A recente criação do Ministério da Segurança Pública, assanhou a sempre atuante Bancada da Bala do Congresso Nacional. No momento, cogita-se a controversa revisão do Estatuto do Desarmamento, que restringe o comércio e o porte de armas no Brasil desde 2003. A ideia é flexibilizar uma série de itens para facilitar a posse de armas, que vão desde diminuir a idade mínima para a aquisição de uma arma e conceder mais licenças, até eliminar a necessidade de comprovação de efetiva necessidade da arma. O que a turma quer, fomentada pela indústria bélica, é chegar ao estágio dos EUA, onde se compra pistola e munição pelo correio ou na lanchonete da esquina. E depois se vai a uma escola ou a uma igreja desencadear um novo massacre.

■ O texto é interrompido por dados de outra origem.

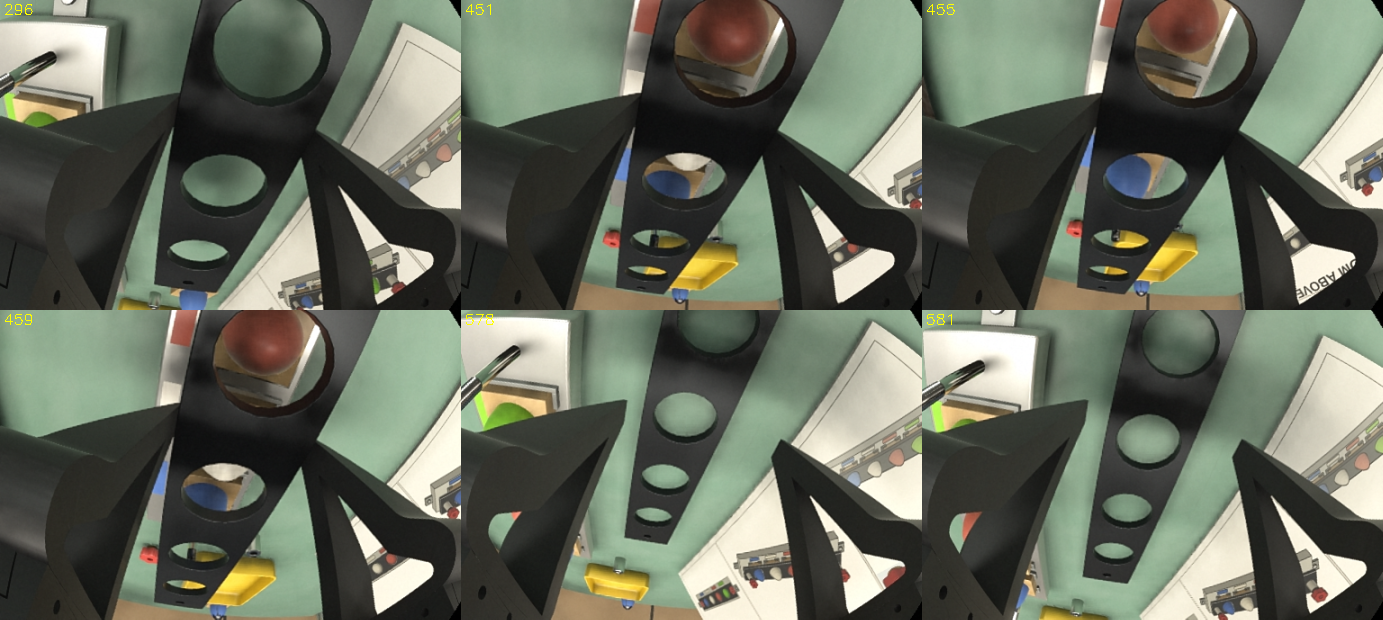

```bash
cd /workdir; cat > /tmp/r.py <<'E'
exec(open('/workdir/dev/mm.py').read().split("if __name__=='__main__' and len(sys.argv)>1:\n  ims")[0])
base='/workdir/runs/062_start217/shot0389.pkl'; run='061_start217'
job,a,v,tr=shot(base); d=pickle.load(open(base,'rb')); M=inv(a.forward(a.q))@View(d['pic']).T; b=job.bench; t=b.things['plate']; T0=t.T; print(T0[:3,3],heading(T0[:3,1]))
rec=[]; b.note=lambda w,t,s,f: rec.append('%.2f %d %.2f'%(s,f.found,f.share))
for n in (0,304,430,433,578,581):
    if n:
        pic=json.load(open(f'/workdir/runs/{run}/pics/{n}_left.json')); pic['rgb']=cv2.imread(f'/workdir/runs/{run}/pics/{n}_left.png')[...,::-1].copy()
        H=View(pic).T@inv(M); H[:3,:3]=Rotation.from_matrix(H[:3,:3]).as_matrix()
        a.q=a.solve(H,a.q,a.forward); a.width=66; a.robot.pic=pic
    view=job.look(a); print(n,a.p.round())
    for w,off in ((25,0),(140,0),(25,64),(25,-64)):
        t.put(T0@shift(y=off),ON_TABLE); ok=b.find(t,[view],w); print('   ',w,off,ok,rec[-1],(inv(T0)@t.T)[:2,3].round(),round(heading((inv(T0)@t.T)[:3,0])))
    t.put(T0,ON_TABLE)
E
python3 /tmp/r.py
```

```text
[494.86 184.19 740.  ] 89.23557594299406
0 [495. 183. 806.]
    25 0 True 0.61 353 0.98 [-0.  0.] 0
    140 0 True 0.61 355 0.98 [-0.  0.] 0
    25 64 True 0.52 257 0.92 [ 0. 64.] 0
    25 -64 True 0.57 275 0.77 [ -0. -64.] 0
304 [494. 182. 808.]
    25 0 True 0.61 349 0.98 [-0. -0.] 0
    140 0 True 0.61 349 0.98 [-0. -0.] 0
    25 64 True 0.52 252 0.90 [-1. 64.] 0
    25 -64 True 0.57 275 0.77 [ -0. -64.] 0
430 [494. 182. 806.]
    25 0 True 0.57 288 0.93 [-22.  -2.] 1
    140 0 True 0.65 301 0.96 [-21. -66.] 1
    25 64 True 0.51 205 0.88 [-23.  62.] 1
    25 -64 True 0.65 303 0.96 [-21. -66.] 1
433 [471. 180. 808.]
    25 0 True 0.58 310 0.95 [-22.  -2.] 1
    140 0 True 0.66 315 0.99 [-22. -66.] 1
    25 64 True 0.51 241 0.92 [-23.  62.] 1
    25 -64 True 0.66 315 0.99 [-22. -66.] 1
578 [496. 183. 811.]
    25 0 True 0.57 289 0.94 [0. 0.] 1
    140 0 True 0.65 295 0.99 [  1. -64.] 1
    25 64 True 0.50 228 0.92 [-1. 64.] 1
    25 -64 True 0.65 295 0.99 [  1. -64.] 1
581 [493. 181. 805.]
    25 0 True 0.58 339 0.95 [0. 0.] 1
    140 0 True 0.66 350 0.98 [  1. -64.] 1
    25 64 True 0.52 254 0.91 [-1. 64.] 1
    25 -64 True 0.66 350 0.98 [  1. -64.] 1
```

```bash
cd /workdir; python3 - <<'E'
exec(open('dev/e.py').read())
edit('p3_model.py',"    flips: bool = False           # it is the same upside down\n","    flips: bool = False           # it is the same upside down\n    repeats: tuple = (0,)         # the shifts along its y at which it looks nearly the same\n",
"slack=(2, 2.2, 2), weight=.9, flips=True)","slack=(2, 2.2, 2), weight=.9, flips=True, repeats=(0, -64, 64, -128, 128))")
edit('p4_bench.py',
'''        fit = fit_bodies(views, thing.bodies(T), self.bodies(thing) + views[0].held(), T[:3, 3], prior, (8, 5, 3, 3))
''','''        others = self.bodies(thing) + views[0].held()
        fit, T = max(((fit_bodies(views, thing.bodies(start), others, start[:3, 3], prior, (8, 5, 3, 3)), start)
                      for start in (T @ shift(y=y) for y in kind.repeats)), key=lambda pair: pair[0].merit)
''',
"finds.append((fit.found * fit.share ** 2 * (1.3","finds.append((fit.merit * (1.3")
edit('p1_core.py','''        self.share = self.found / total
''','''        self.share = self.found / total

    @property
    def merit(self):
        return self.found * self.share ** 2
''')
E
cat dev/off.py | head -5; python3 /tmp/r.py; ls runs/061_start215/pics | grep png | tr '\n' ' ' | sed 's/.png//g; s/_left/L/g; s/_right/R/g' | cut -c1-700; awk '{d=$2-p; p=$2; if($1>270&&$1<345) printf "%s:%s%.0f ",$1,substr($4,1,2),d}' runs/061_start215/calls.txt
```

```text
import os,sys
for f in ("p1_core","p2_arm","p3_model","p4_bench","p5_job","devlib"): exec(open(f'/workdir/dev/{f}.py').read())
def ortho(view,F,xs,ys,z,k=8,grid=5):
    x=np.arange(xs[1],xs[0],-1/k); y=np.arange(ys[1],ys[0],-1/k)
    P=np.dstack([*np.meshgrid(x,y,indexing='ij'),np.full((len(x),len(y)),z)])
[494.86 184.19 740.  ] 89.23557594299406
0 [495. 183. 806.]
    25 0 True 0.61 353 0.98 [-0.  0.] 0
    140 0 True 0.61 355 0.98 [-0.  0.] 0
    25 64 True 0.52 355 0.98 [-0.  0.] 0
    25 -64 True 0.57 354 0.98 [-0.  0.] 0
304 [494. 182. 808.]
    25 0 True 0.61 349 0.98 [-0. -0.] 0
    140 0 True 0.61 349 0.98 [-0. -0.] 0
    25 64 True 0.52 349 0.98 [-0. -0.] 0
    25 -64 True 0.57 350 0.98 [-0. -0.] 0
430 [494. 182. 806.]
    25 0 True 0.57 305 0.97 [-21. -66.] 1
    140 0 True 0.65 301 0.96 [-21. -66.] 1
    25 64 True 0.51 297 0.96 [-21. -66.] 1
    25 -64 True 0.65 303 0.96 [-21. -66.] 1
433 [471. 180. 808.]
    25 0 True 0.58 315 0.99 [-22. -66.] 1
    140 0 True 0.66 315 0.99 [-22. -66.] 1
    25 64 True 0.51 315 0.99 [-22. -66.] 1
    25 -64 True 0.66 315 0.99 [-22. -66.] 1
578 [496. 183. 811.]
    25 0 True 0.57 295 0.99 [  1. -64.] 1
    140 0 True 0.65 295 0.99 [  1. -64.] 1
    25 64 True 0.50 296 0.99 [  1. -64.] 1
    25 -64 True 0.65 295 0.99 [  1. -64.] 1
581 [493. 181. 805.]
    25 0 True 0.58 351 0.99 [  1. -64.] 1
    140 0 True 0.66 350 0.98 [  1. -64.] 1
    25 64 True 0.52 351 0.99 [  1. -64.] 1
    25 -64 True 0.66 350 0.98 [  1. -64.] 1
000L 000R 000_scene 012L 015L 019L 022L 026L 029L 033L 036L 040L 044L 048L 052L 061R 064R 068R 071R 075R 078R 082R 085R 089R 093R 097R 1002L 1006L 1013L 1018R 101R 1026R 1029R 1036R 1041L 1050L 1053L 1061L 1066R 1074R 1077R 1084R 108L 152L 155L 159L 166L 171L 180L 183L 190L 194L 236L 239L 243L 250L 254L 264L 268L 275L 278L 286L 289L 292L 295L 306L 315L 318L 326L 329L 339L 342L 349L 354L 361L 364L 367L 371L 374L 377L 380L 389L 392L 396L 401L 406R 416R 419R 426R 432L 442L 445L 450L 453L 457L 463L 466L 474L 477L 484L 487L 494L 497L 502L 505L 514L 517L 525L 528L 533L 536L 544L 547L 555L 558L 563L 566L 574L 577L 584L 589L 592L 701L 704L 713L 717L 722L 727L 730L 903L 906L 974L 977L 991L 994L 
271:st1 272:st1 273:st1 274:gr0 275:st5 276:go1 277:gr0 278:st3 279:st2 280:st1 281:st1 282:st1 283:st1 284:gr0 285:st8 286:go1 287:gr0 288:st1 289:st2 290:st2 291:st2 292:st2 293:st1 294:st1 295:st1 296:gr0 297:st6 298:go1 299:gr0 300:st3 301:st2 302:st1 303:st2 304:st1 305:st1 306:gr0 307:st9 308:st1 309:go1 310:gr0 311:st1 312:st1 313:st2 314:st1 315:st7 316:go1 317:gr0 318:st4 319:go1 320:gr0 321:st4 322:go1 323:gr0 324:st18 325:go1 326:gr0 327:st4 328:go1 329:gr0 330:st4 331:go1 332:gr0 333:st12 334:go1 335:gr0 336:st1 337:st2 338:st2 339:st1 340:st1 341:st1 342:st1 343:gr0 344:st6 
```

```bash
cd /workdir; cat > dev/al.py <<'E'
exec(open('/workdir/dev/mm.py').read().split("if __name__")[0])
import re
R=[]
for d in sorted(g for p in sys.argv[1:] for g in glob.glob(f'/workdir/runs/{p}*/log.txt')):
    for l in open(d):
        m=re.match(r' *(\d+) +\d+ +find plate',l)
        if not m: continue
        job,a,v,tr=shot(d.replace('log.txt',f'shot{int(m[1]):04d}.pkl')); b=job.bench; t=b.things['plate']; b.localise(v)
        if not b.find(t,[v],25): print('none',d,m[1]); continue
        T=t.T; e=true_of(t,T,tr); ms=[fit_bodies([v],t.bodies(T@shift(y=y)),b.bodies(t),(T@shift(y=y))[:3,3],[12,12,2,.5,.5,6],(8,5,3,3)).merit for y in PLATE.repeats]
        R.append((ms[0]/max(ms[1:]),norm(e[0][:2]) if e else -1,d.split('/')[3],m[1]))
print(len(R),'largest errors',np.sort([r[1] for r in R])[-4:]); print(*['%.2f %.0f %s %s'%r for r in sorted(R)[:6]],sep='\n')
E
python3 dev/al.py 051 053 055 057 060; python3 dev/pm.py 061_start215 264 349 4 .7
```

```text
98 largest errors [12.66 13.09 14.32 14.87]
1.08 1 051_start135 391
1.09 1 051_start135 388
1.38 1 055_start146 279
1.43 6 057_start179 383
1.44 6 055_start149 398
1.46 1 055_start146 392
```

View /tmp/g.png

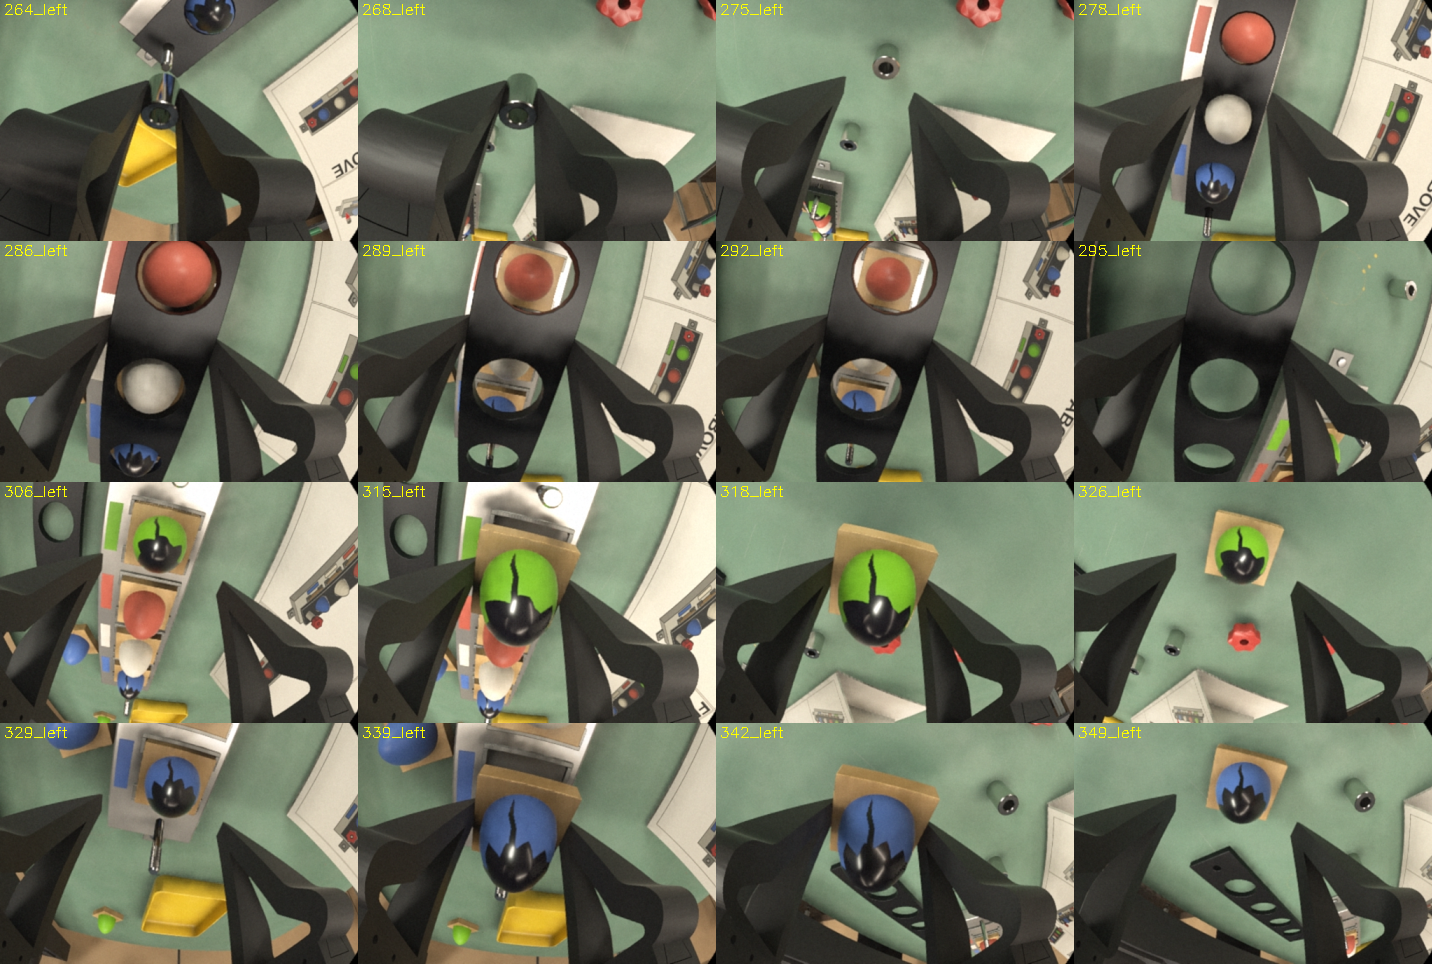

Sempre que o tema volta à ordem do dia, manifesto-me contra. E sou incompreendido até por amigos muito queridos. Dizem-se inseguros e juram precisar de armas para se proteger. Quer dizer: todo mundo armado, mas se borrando de medo!

Em outubro de 2005, após o resultado da consulta popular, em que a indústria armamentista e seus lobistas derrotaram o bom-senso nacional, escrevi para O Estado do Paraná uma coluna que intitulei “Livre para atirar” e na qual dizia:

“Compramos as nossas arminhas e a nossa munição, que nos serão facilmente subtraídas pelos meliantes, para depois assaltar-nos, sequestrar-nos e matar-nos com as nossas próprias pistolas. Quando isso não acontece, serão as nossas crianças que, no recesso dos bem guardados lares, encontrarão nossos revólveres no esconderijo tido como inescrutável. Daí para uma tragédia doméstica será menos de um passo, como se sabe.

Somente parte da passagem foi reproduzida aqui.